Brobeck Jean-Paul - Un miroir pour trois visages
LE CARNAVAL de DUNKERQUE.

Prenez la carte de France. Mettez votre doigt tout en haut. C’est là que vous trouverez Dunkerque : la ville la plus au Nord. Métallurgie, raffinerie de pétrole, activités portuaires, sont les points forts. Mais à côté du transport maritime, Dunkerque est aussi un port de pêche d’où partaient les marins qui allaient à la grande pêche sur les bans de Terre-Neuve. C’étaient les années du « Grand Métier. »
Les marins pêcheurs de l’époque partaient sur de grands voiliers sur lesquels étaient chargées leurs doris, des barques. Arrivés sur les bans de pêche, on mettait les doris à la mer et les marins partaient à la rame dans la brume et le brouillard à la pêche à la morue Ils revenaient de temps en temps au bateau mère pour embarquer leur pêche. Les poissons étaient vidés et conservés dans du sel. Le « saleur » était un homme bien payé car de son habileté dépendait la qualité du poisson. Trop salé, le poisson était invendable, pas assez salé le poisson pourrissait.
La campagne de pêche durait plusieurs mois et les pêcheurs touchaient donc une avance équivalente à environ la moitié de leur salaire. Ils touchaient l’autre moitié, plus éventuellement des primes, à condition de revenir vivants. C’est vous dire combien le Grand Métier était dangereux !
Le départ en campagne de pêche était l’occasion d’une grande fête et cela pour deux raisons. Tout d’abord, les marins se sentaient riches et d’autre part ils savaient qu’ils encourraient de grands risques.
Pour fêter leur départ, ils défilaient dans les rues avec leur uniforme, c’est-à-dire leur ciré et leur canne à pêche au bout de laquelle ils fixaient un poisson fumé. C’est là l’origine du personnage du Fiegeman, ou Fischerman, Fishermen. Les marins allaient du bistrot en bistrot ou entraient chez des particuliers qui les recevaient. C’est ce qu’on appelle « faire chapelle ».
Dunkerque était situé dans un marais. Les bourgeois, eux, habitaient une petite ville voisine, Bergues distante d’une dizaine de kilomètres.
À l’époque les critères d’esthétiques voulaient que les femmes aient la peau très blanche et les élégantes portaient donc ombrelle pour venir voir le « bas peuple » qui s’amusait.
Un jour, un pêcheur fixa un parapluie ou bout de sa canne à pêche, pour se moquer.
Depuis, les cannes devinrent de plus en plus longues et les parapluies de plus en plus petits. C’est l’une des multiples explications des parapluies, véritables symboles du carnaval de Dunkerque. Maintenant, les parapluies font souvent place à des plumeaux et rares sont les carnavaleux déguisés en Fiegeman. On se déguise tout simplement.

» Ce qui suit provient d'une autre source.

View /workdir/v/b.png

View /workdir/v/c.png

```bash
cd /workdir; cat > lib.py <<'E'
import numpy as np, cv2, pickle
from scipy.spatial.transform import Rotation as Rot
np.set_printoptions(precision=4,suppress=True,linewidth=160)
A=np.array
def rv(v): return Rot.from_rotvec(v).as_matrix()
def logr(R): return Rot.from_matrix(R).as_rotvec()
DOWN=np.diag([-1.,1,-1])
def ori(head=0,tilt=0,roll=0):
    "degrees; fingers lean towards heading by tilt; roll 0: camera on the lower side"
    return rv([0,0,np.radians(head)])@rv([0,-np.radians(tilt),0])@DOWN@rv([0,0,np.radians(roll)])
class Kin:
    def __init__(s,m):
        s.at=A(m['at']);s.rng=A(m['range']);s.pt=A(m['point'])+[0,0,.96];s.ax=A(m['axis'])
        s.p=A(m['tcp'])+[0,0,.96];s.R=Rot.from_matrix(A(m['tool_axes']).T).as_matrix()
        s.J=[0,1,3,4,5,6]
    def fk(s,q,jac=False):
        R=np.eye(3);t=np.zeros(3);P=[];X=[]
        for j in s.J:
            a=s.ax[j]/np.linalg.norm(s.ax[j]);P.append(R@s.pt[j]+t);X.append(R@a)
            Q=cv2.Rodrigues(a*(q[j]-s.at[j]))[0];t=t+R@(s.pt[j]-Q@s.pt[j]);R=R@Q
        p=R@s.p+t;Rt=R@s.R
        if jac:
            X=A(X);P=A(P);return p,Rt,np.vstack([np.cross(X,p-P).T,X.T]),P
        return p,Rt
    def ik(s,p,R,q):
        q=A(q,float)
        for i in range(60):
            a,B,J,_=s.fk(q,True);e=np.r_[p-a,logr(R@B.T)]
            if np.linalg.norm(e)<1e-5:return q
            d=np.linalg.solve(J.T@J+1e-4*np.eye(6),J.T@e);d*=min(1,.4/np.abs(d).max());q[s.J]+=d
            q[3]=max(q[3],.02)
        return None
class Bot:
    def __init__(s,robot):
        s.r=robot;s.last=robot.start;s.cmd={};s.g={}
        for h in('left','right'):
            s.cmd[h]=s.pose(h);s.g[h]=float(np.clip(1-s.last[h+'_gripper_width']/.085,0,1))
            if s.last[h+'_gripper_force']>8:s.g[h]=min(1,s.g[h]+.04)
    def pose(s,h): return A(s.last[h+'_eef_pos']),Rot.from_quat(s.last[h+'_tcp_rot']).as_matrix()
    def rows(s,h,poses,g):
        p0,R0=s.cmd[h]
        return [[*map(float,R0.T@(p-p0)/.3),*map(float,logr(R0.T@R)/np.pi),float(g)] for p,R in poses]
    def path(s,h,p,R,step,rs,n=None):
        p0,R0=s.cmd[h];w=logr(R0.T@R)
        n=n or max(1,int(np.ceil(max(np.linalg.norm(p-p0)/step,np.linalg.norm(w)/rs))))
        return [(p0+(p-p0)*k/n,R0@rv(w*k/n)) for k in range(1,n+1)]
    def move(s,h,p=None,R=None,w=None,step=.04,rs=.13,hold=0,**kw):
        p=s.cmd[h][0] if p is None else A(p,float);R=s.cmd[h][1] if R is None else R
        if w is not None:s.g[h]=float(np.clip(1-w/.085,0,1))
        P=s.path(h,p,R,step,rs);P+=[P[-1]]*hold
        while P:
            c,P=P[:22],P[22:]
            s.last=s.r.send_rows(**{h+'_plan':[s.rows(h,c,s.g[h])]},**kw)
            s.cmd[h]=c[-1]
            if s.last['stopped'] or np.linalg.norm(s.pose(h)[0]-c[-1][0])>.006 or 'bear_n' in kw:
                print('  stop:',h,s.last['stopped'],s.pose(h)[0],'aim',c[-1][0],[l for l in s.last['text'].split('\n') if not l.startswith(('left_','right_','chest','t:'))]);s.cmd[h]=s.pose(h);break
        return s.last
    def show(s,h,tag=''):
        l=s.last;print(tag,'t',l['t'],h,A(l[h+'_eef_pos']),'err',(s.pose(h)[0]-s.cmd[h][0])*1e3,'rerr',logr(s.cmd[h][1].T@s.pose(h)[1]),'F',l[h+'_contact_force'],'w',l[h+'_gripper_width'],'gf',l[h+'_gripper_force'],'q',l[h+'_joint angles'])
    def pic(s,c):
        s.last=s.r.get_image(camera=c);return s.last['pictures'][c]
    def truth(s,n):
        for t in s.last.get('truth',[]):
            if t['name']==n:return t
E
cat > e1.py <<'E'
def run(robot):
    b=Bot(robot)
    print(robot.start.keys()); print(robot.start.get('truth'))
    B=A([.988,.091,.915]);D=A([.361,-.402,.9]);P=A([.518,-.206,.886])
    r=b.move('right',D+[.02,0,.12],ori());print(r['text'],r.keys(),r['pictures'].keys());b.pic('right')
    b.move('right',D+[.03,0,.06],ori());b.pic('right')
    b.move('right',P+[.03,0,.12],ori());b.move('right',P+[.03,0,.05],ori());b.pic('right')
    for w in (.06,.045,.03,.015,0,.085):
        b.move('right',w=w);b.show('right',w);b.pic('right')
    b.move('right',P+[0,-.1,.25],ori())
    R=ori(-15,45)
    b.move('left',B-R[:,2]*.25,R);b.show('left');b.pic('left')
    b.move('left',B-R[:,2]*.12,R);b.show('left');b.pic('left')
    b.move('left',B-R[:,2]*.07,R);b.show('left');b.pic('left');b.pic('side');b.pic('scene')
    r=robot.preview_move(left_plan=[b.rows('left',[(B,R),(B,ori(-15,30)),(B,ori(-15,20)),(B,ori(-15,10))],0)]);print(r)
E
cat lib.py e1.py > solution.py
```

Le carnaval de Dunkerque est apparemment désorganisé. C’est-à-dire que les gens marchent dans les rues sans trajet précis avec un mot d’ordre :
« T’as pas vu la bande ? »
La bande de quoi ?
La bande des pêcheurs bien sûr !
La bande parcourt les rues de la ville sous la conduite d’un personnage imporatnt appelé le « Cô ». qui marche en tête du cortège juste avant les musiciens.
Il y a eu des « Cô » célèbres comme Cô Pinard.
Pendant la marche, les musiciens marquent des arrêts et la foule qui suit pousse très fort pour essayer de faire avancer le cortège.
Vers le soir, la bande se retrouve à un endroit précis. À Dunkerque, c’est devant la mairie où le Maire jette des poissons fumés à la foule. À Malo les Bains, on se retrouve place Turenne, autour du kiosque à musique.

Et le défile s’arrête immanquablement par la Chanson à Jean Bart, le fameux Corsaire de Dunkerque.
Agenouillés, les gens entament l’Hymne à Jean Bart. L’émotion saisit alors la foule et il n’est pas rare de voir couler les larmes sur les visages.

On chante, on crie, on a froid, on est en plein hiver, mais on a chaud dans le cœur et pour sûr, on ne ratera pas le carnaval de l’an prochain.